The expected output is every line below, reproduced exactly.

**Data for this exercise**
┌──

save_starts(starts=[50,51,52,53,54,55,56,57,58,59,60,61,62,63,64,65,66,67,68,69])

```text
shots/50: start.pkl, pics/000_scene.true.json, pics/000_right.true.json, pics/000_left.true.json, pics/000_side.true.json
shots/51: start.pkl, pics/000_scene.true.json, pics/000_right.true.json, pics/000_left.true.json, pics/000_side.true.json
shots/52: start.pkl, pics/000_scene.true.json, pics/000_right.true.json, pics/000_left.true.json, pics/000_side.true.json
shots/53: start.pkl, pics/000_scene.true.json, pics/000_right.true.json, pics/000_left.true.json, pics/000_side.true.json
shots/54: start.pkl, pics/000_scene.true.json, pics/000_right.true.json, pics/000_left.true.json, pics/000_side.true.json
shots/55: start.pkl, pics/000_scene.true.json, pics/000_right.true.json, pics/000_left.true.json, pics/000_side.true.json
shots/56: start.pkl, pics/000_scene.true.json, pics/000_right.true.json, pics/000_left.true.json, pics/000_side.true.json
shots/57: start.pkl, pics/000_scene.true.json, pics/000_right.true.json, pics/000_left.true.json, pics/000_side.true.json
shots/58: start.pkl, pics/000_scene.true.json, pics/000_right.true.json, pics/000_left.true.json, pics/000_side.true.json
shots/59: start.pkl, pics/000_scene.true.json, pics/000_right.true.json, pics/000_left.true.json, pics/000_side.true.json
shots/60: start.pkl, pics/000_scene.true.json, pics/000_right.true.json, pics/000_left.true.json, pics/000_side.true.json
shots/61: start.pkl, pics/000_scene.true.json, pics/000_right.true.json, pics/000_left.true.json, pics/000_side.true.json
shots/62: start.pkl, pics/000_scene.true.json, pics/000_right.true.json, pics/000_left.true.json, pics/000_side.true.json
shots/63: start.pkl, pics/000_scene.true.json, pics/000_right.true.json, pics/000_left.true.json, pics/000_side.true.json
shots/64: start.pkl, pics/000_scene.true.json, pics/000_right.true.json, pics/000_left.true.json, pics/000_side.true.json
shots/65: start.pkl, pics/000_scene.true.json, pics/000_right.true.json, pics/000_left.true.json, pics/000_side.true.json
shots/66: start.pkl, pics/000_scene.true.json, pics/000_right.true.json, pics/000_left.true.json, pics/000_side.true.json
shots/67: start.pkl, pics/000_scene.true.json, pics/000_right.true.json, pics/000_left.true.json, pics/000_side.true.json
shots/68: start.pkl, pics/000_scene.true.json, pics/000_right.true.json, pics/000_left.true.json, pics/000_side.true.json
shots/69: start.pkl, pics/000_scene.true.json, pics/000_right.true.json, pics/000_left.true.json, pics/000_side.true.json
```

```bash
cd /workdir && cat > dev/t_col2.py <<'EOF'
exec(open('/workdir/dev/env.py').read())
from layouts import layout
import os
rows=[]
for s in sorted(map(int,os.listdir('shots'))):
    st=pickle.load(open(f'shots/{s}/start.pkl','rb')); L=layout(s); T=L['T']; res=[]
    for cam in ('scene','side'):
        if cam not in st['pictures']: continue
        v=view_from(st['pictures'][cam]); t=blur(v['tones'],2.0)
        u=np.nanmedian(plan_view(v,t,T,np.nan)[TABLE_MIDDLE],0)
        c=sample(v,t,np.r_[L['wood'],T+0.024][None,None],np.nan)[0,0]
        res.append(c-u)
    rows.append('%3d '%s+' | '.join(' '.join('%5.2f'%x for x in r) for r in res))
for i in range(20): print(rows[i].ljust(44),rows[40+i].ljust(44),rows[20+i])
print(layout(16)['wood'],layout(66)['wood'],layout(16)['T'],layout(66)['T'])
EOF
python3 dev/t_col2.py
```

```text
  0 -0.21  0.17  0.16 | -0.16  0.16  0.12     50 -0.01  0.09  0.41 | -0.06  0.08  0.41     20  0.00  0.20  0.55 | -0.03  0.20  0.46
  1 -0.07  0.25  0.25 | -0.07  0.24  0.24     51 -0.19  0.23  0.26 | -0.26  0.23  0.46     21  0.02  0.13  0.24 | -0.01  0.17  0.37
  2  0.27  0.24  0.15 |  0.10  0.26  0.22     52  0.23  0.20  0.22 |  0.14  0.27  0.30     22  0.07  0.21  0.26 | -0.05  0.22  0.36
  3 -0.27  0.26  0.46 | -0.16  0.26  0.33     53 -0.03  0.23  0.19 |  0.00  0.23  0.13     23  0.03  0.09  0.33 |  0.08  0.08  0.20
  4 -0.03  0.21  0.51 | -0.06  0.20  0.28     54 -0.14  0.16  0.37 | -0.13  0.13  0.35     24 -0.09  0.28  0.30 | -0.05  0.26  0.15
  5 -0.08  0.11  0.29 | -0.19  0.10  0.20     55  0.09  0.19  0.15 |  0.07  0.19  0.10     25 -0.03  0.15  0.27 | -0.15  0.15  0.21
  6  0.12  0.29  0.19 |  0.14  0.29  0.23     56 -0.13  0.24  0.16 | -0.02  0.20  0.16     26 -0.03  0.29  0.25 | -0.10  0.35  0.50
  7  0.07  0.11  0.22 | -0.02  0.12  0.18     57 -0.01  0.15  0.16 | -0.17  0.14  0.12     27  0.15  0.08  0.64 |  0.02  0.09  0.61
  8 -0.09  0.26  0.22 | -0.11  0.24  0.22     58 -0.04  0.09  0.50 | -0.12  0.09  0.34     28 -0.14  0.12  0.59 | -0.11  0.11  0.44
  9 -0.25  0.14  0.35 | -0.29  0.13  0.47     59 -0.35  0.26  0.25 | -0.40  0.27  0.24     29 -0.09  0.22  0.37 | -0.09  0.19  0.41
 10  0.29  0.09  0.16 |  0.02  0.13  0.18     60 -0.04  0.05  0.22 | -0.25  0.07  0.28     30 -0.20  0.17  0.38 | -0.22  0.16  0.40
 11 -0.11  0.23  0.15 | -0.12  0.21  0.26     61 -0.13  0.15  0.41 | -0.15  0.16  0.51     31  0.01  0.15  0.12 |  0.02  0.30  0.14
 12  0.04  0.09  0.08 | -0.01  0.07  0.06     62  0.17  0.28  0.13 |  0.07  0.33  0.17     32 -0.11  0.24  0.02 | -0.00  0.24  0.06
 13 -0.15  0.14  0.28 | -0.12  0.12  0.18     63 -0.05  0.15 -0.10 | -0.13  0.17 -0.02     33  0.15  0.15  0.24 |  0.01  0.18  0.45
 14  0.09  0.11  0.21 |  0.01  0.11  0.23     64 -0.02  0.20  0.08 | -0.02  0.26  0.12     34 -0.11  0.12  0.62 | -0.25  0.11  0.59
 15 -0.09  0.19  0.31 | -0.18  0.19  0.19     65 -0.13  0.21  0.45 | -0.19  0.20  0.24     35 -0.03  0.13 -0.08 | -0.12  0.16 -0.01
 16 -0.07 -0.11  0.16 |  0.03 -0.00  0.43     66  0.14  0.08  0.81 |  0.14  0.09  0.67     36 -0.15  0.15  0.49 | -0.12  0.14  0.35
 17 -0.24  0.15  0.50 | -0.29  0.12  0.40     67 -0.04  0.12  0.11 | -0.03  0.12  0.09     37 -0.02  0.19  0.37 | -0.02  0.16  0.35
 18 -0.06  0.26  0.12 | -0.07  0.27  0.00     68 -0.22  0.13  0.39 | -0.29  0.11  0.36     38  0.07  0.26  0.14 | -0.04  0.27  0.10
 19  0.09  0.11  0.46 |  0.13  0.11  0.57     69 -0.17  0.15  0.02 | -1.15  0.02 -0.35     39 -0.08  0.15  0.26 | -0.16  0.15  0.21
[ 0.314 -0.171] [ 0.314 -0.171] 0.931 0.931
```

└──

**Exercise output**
save_starts(starts=[50,51,52,53,54,55,56,57,58,59,60,61,62,63,64,65,66,67,68,69])

```text
shots/50: start.pkl, pics/000_scene.true.json, pics/000_right.true.json, pics/000_left.true.json, pics/000_side.true.json
shots/51: start.pkl, pics/000_scene.true.json, pics/000_right.true.json, pics/000_left.true.json, pics/000_side.true.json
shots/52: start.pkl, pics/000_scene.true.json, pics/000_right.true.json, pics/000_left.true.json, pics/000_side.true.json
shots/53: start.pkl, pics/000_scene.true.json, pics/000_right.true.json, pics/000_left.true.json, pics/000_side.true.json
shots/54: start.pkl, pics/000_scene.true.json, pics/000_right.true.json, pics/000_left.true.json, pics/000_side.true.json
shots/55: start.pkl, pics/000_scene.true.json, pics/000_right.true.json, pics/000_left.true.json, pics/000_side.true.json
shots/56: start.pkl, pics/000_scene.true.json, pics/000_right.true.json, pics/000_left.true.json, pics/000_side.true.json
shots/57: start.pkl, pics/000_scene.true.json, pics/000_right.true.json, pics/000_left.true.json, pics/000_side.true.json
shots/58: start.pkl, pics/000_scene.true.json, pics/000_right.true.json, pics/000_left.true.json, pics/000_side.true.json
shots/59: start.pkl, pics/000_scene.true.json, pics/000_right.true.json, pics/000_left.true.json, pics/000_side.true.json
shots/60: start.pkl, pics/000_scene.true.json, pics/000_right.true.json, pics/000_left.true.json, pics/000_side.true.json
shots/61: start.pkl, pics/000_scene.true.json, pics/000_right.true.json, pics/000_left.true.json, pics/000_side.true.json
shots/62: start.pkl, pics/000_scene.true.json, pics/000_right.true.json, pics/000_left.true.json, pics/000_side.true.json
shots/63: start.pkl, pics/000_scene.true.json, pics/000_right.true.json, pics/000_left.true.json, pics/000_side.true.json
shots/64: start.pkl, pics/000_scene.true.json, pics/000_right.true.json, pics/000_left.true.json, pics/000_side.true.json
shots/65: start.pkl, pics/000_scene.true.json, pics/000_right.true.json, pics/000_left.true.json, pics/000_side.true.json
shots/66: start.pkl, pics/000_scene.true.json, pics/000_right.true.json, pics/000_left.true.json, pics/000_side.true.json
shots/67: start.pkl, pics/000_scene.true.json, pics/000_right.true.json, pics/000_left.true.json, pics/000_side.true.json
shots/68: start.pkl, pics/000_scene.true.json, pics/000_right.true.json, pics/000_left.true.json, pics/000_side.true.json
shots/69: start.pkl, pics/000_scene.true.json, pics/000_right.true.json, pics/000_left.true.json, pics/000_side.true.json
```

```bash
cd /workdir && cat > dev/t_col2.py <<'EOF'
exec(open('/workdir/dev/env.py').read())
from layouts import layout
import os
rows=[]
for s in sorted(map(int,os.listdir('shots'))):
    st=pickle.load(open(f'shots/{s}/start.pkl','rb')); L=layout(s); T=L['T']; res=[]
    for cam in ('scene','side'):
        if cam not in st['pictures']: continue
        v=view_from(st['pictures'][cam]); t=blur(v['tones'],2.0)
        u=np.nanmedian(plan_view(v,t,T,np.nan)[TABLE_MIDDLE],0)
        c=sample(v,t,np.r_[L['wood'],T+0.024][None,None],np.nan)[0,0]
        res.append(c-u)
    rows.append('%3d '%s+' | '.join(' '.join('%5.2f'%x for x in r) for r in res))
for i in range(20): print(rows[i].ljust(44),rows[40+i].ljust(44),rows[20+i])
print(layout(16)['wood'],layout(66)['wood'],layout(16)['T'],layout(66)['T'])
EOF
python3 dev/t_col2.py
```

```text
  0 -0.21  0.17  0.16 | -0.16  0.16  0.12     50 -0.01  0.09  0.41 | -0.06  0.08  0.41     20  0.00  0.20  0.55 | -0.03  0.20  0.46
  1 -0.07  0.25  0.25 | -0.07  0.24  0.24     51 -0.19  0.23  0.26 | -0.26  0.23  0.46     21  0.02  0.13  0.24 | -0.01  0.17  0.37
  2  0.27  0.24  0.15 |  0.10  0.26  0.22     52  0.23  0.20  0.22 |  0.14  0.27  0.30     22  0.07  0.21  0.26 | -0.05  0.22  0.36
  3 -0.27  0.26  0.46 | -0.16  0.26  0.33     53 -0.03  0.23  0.19 |  0.00  0.23  0.13     23  0.03  0.09  0.33 |  0.08  0.08  0.20
  4 -0.03  0.21  0.51 | -0.06  0.20  0.28     54 -0.14  0.16  0.37 | -0.13  0.13  0.35     24 -0.09  0.28  0.30 | -0.05  0.26  0.15
  5 -0.08  0.11  0.29 | -0.19  0.10  0.20     55  0.09  0.19  0.15 |  0.07  0.19  0.10     25 -0.03  0.15  0.27 | -0.15  0.15  0.21
  6  0.12  0.29  0.19 |  0.14  0.29  0.23     56 -0.13  0.24  0.16 | -0.02  0.20  0.16     26 -0.03  0.29  0.25 | -0.10  0.35  0.50
  7  0.07  0.11  0.22 | -0.02  0.12  0.18     57 -0.01  0.15  0.16 | -0.17  0.14  0.12     27  0.15  0.08  0.64 |  0.02  0.09  0.61
  8 -0.09  0.26  0.22 | -0.11  0.24  0.22     58 -0.04  0.09  0.50 | -0.12  0.09  0.34     28 -0.14  0.12  0.59 | -0.11  0.11  0.44
  9 -0.25  0.14  0.35 | -0.29  0.13  0.47     59 -0.35  0.26  0.25 | -0.40  0.27  0.24     29 -0.09  0.22  0.37 | -0.09  0.19  0.41
 10  0.29  0.09  0.16 |  0.02  0.13  0.18     60 -0.04  0.05  0.22 | -0.25  0.07  0.28     30 -0.20  0.17  0.38 | -0.22  0.16  0.40
 11 -0.11  0.23  0.15 | -0.12  0.21  0.26     61 -0.13  0.15  0.41 | -0.15  0.16  0.51     31  0.01  0.15  0.12 |  0.02  0.30  0.14
 12  0.04  0.09  0.08 | -0.01  0.07  0.06     62  0.17  0.28  0.13 |  0.07  0.33  0.17     32 -0.11  0.24  0.02 | -0.00  0.24  0.06
 13 -0.15  0.14  0.28 | -0.12  0.12  0.18     63 -0.05  0.15 -0.10 | -0.13  0.17 -0.02     33  0.15  0.15  0.24 |  0.01  0.18  0.45
 14  0.09  0.11  0.21 |  0.01  0.11  0.23     64 -0.02  0.20  0.08 | -0.02  0.26  0.12     34 -0.11  0.12  0.62 | -0.25  0.11  0.59
 15 -0.09  0.19  0.31 | -0.18  0.19  0.19     65 -0.13  0.21  0.45 | -0.19  0.20  0.24     35 -0.03  0.13 -0.08 | -0.12  0.16 -0.01
 16 -0.07 -0.11  0.16 |  0.03 -0.00  0.43     66  0.14  0.08  0.81 |  0.14  0.09  0.67     36 -0.15  0.15  0.49 | -0.12  0.14  0.35
 17 -0.24  0.15  0.50 | -0.29  0.12  0.40     67 -0.04  0.12  0.11 | -0.03  0.12  0.09     37 -0.02  0.19  0.37 | -0.02  0.16  0.35
 18 -0.06  0.26  0.12 | -0.07  0.27  0.00     68 -0.22  0.13  0.39 | -0.29  0.11  0.36     38  0.07  0.26  0.14 | -0.04  0.27  0.10
 19  0.09  0.11  0.46 |  0.13  0.11  0.57     69 -0.17  0.15  0.02 | -1.15  0.02 -0.35     39 -0.08  0.15  0.26 | -0.16  0.15  0.21
[ 0.314 -0.171] [ 0.314 -0.171] 0.931 0.931
```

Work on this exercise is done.